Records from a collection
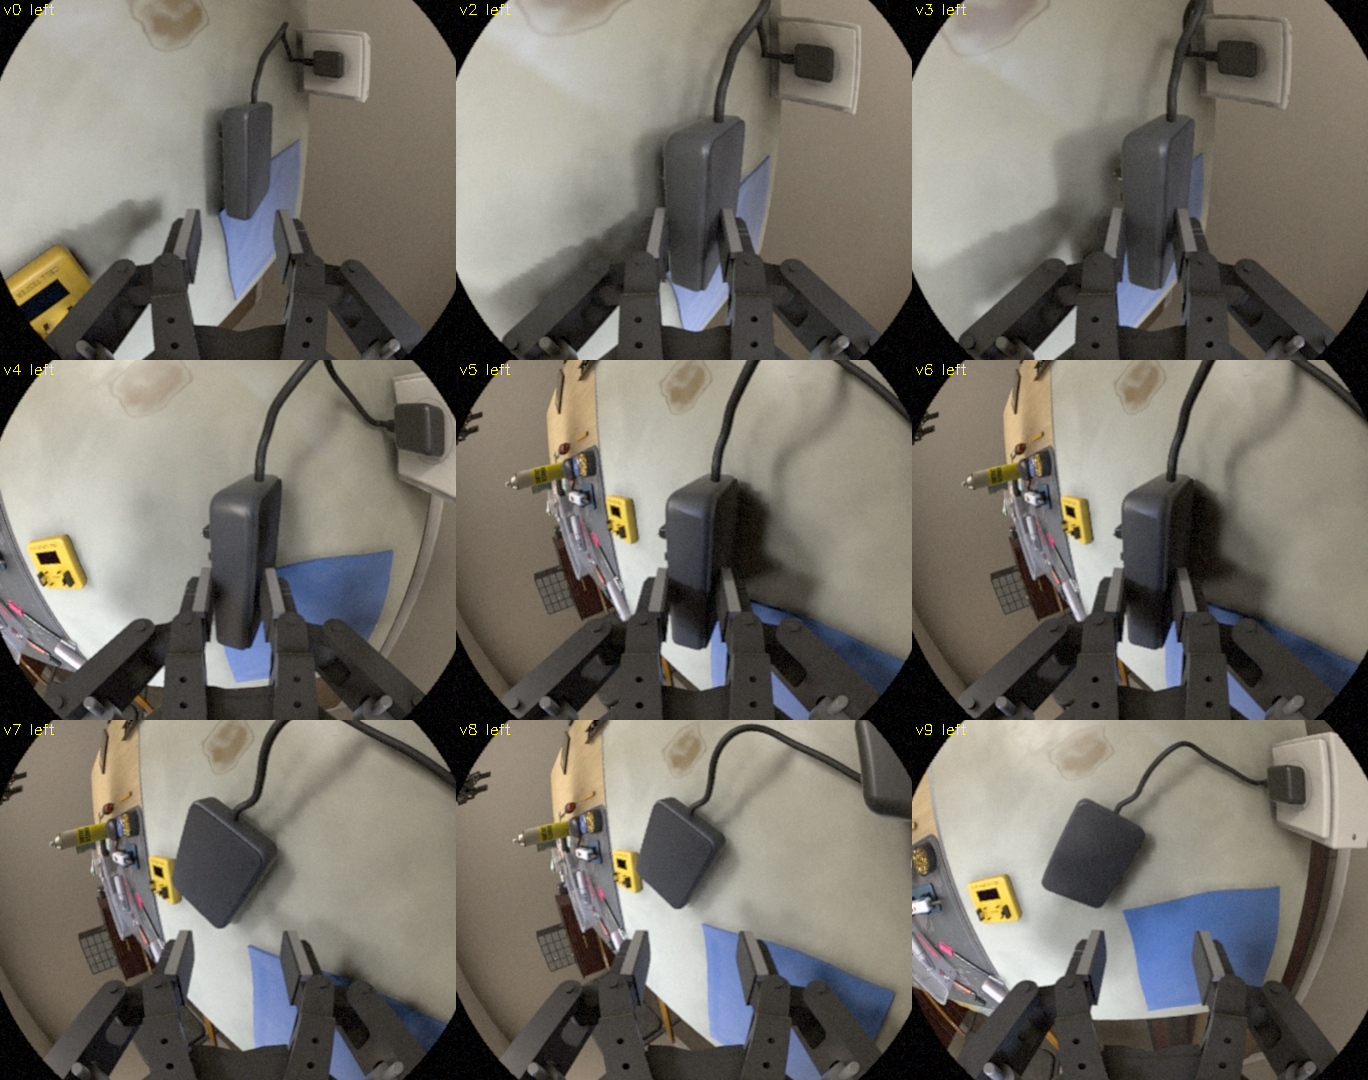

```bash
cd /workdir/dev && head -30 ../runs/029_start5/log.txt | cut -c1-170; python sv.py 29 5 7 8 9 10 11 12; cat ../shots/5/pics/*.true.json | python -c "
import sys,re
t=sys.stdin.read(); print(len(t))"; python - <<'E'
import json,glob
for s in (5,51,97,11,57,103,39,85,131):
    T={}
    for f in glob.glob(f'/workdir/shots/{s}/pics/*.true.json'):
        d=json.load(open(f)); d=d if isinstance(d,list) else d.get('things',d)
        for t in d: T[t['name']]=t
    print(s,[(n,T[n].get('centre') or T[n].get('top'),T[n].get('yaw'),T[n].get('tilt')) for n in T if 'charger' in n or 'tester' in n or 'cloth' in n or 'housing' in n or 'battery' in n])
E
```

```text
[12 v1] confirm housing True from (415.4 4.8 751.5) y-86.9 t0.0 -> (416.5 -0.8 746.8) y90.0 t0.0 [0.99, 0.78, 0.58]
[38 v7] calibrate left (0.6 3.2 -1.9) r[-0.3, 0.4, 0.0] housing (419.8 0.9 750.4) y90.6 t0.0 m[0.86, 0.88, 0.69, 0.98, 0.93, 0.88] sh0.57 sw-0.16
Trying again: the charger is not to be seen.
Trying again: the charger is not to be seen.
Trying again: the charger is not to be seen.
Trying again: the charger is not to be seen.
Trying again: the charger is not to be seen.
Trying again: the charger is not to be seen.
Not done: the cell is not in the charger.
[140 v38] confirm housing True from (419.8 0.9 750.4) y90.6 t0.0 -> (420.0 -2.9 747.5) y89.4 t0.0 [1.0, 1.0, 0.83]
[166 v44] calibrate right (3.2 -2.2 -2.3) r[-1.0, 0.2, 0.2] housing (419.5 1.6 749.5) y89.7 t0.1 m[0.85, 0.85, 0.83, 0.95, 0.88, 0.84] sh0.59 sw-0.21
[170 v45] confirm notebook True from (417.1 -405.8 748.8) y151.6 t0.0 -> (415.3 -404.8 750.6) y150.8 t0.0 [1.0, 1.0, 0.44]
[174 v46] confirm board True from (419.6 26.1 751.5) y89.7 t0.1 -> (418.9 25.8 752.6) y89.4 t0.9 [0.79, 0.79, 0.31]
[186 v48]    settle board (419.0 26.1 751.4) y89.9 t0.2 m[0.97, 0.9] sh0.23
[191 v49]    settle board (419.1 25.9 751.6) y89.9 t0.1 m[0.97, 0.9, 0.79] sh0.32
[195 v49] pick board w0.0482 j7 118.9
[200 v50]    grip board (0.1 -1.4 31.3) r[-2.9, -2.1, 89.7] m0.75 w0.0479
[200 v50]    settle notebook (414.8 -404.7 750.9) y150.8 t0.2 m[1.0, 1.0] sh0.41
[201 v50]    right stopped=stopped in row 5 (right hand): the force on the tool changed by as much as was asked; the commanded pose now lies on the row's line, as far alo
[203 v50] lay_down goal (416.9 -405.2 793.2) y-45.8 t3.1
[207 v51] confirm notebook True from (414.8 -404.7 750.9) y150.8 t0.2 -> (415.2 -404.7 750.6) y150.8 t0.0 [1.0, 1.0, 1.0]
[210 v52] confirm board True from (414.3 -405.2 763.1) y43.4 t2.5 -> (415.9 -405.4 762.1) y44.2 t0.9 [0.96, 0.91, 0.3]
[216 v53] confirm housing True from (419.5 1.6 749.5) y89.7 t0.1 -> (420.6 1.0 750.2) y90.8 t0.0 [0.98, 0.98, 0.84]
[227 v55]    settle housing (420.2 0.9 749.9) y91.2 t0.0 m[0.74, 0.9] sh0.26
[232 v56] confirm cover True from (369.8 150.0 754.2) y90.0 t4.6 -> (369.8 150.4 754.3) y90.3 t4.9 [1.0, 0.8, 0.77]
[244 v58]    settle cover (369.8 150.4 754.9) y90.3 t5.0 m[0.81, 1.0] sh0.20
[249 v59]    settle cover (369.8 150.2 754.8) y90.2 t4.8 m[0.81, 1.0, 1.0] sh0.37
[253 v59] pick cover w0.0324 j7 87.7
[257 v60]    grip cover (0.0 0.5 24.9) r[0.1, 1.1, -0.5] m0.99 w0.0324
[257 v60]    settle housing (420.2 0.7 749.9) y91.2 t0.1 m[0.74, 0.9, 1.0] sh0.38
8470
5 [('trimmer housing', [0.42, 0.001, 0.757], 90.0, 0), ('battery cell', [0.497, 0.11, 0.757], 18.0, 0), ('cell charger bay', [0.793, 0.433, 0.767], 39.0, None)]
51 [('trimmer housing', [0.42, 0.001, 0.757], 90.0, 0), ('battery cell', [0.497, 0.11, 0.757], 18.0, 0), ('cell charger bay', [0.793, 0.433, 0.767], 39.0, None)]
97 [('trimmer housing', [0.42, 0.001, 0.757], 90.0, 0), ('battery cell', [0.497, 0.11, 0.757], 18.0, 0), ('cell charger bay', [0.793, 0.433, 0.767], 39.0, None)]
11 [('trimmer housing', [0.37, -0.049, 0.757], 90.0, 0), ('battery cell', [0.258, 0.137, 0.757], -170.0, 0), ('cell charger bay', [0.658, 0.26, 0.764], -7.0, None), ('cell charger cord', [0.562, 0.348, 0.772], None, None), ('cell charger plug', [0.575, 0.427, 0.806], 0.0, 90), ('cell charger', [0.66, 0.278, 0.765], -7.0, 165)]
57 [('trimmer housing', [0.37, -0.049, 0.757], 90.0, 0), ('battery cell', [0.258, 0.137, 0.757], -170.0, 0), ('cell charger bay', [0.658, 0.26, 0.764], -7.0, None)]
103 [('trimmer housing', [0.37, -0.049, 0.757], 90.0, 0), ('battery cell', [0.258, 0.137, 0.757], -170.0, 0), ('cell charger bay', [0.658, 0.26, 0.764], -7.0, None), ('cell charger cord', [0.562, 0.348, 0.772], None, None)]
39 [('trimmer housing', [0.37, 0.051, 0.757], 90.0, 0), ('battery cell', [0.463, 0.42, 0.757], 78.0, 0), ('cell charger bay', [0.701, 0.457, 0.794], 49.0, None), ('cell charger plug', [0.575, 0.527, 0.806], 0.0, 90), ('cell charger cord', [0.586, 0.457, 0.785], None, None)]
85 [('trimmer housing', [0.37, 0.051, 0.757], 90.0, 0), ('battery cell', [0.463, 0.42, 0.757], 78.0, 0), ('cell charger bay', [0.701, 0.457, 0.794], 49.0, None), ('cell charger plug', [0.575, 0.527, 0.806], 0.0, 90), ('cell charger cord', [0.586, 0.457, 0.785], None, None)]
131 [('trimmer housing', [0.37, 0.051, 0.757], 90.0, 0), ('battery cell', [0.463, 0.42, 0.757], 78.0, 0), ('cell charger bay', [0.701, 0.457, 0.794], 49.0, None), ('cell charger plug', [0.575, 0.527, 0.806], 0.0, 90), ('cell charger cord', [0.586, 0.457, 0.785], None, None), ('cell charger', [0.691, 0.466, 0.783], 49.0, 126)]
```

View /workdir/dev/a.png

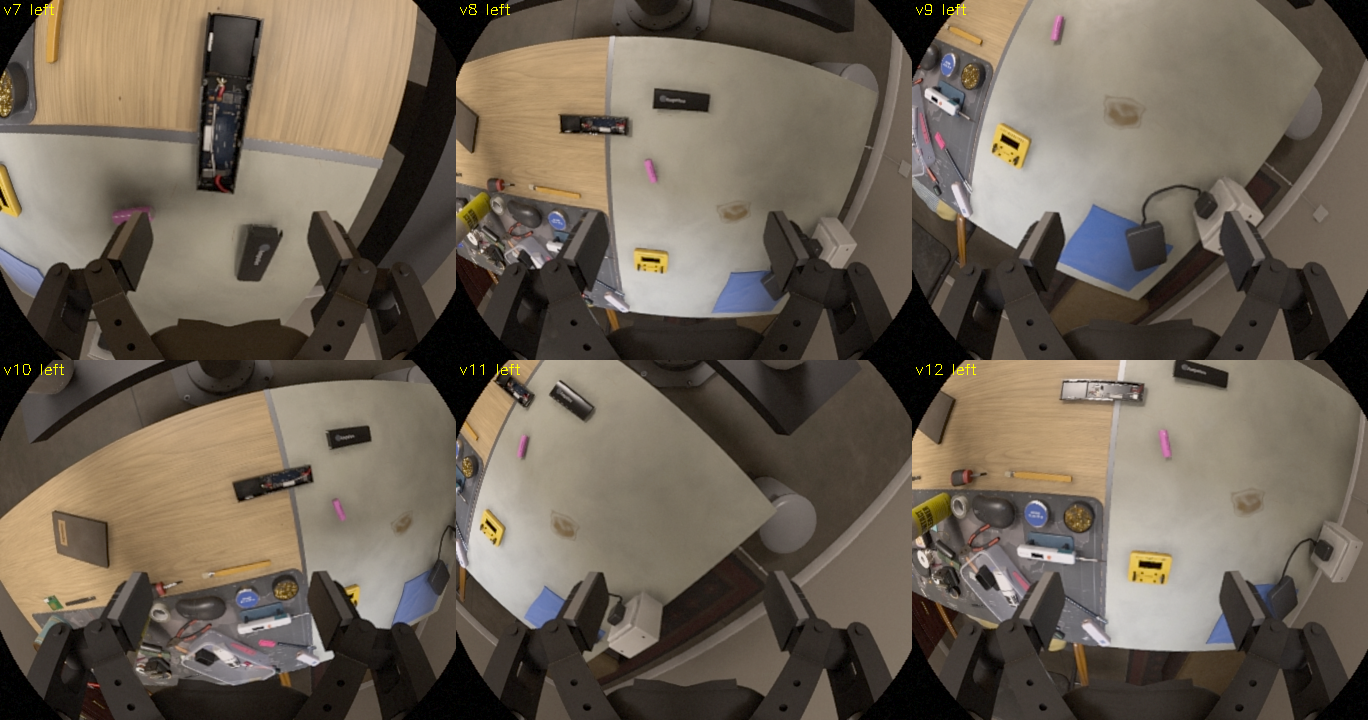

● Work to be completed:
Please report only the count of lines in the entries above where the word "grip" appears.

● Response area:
2